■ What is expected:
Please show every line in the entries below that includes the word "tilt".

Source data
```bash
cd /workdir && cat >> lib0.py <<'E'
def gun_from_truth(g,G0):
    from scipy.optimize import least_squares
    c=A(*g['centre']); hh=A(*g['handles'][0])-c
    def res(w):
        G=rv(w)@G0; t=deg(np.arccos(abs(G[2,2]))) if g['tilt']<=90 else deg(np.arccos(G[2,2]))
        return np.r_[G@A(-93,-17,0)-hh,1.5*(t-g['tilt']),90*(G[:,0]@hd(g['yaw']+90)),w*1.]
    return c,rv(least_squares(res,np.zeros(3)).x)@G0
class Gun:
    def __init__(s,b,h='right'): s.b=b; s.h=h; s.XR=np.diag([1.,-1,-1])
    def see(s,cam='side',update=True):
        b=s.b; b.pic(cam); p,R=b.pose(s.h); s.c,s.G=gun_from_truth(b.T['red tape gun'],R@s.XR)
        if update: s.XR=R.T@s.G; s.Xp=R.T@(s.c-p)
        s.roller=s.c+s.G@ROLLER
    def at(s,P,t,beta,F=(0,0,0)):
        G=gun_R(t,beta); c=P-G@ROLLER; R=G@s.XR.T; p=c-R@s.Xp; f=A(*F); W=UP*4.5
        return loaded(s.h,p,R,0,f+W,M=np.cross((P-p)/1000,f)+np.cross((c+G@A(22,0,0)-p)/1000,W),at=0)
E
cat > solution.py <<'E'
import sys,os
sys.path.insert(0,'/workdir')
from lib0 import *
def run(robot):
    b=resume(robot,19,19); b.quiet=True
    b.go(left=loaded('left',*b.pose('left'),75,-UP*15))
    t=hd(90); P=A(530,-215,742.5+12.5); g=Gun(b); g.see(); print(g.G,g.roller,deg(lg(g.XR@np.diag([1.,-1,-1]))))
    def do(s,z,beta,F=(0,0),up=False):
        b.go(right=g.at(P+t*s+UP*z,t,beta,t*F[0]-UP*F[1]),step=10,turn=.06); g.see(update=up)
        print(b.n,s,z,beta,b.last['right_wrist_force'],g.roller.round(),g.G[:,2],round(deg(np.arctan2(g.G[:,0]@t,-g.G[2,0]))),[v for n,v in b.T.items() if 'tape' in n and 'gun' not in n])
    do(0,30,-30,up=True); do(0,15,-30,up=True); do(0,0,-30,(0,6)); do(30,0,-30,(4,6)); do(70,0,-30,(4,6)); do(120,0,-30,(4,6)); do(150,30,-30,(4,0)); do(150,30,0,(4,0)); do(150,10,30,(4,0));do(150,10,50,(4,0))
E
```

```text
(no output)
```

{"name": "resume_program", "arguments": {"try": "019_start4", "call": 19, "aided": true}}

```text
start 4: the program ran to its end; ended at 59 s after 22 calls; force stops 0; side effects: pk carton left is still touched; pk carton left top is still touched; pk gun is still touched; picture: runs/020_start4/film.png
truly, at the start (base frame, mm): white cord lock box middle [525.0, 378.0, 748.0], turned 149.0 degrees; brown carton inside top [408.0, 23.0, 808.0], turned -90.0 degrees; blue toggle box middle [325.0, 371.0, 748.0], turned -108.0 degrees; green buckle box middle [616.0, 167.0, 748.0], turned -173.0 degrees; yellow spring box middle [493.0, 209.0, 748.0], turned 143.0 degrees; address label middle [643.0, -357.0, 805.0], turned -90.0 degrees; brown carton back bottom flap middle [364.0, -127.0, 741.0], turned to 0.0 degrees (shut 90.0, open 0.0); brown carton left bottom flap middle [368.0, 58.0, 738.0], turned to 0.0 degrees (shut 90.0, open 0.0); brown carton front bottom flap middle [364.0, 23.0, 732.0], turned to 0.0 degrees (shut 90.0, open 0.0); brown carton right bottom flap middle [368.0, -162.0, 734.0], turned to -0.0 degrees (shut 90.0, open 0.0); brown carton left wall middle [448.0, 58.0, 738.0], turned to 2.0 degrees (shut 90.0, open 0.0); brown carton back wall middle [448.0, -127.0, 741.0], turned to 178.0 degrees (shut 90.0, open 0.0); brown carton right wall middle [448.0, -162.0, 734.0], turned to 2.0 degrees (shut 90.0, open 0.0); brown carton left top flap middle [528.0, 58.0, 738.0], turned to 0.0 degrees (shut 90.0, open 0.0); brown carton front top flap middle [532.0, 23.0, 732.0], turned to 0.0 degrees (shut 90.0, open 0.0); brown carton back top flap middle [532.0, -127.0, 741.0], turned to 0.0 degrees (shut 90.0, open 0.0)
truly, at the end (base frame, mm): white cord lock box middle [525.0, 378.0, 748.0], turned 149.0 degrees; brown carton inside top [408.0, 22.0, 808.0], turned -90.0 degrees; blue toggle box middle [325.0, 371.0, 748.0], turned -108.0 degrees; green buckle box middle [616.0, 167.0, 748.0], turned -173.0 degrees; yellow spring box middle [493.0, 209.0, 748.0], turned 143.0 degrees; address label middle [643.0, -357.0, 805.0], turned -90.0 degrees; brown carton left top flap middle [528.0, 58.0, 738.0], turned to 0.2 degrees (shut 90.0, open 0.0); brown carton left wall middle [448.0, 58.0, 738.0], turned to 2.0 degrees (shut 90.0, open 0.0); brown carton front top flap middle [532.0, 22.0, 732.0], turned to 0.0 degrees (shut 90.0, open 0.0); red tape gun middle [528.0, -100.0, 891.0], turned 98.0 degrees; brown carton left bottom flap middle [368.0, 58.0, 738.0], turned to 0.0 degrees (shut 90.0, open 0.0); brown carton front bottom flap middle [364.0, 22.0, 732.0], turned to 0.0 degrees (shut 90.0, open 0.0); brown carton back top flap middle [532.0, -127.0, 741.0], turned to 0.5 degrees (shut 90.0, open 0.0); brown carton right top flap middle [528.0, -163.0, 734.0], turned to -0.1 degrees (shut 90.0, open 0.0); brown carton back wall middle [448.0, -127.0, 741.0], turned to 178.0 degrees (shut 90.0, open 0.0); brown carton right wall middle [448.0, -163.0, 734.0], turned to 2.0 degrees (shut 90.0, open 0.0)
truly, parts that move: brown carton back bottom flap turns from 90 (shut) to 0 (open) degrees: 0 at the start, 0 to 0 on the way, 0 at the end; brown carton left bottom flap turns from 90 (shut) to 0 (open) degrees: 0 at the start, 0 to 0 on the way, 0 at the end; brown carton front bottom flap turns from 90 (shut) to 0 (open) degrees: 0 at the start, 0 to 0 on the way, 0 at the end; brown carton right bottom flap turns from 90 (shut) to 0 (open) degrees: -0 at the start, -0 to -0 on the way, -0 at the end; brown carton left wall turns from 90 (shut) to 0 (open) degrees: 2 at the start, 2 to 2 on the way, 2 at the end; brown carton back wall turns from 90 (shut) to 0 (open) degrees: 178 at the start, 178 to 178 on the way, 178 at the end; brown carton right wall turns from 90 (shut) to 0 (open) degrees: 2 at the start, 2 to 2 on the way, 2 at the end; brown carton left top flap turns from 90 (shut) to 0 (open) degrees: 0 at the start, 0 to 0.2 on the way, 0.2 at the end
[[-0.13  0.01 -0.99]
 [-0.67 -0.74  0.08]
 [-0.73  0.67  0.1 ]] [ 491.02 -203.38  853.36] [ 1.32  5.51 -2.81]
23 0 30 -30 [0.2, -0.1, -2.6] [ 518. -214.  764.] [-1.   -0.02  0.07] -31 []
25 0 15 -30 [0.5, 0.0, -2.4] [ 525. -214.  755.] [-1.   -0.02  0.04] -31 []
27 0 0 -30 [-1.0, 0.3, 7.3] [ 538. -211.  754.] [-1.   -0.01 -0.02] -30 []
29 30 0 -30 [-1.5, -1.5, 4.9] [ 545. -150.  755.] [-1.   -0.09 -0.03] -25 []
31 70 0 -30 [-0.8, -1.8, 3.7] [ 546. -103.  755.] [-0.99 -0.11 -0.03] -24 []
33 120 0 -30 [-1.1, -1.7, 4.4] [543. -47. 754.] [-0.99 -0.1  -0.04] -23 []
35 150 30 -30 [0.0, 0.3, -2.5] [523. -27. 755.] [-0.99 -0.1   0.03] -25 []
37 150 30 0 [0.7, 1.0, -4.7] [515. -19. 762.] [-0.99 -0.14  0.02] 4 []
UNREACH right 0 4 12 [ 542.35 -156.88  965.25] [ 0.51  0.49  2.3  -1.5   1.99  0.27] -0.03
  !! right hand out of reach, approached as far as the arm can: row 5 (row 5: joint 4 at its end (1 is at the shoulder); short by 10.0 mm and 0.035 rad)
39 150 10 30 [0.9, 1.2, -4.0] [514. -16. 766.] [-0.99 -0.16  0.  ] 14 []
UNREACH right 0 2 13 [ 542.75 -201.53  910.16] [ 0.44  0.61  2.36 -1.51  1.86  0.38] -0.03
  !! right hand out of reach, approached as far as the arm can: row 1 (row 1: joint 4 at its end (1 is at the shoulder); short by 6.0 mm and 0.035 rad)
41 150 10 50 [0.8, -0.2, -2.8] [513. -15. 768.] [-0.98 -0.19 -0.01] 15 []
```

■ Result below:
        G=rv(w)@G0; t=deg(np.arccos(abs(G[2,2]))) if g['tilt']<=90 else deg(np.arccos(G[2,2]))
        return np.r_[G@A(-93,-17,0)-hh,1.5*(t-g['tilt']),90*(G[:,0]@hd(g['yaw']+90)),w*1.]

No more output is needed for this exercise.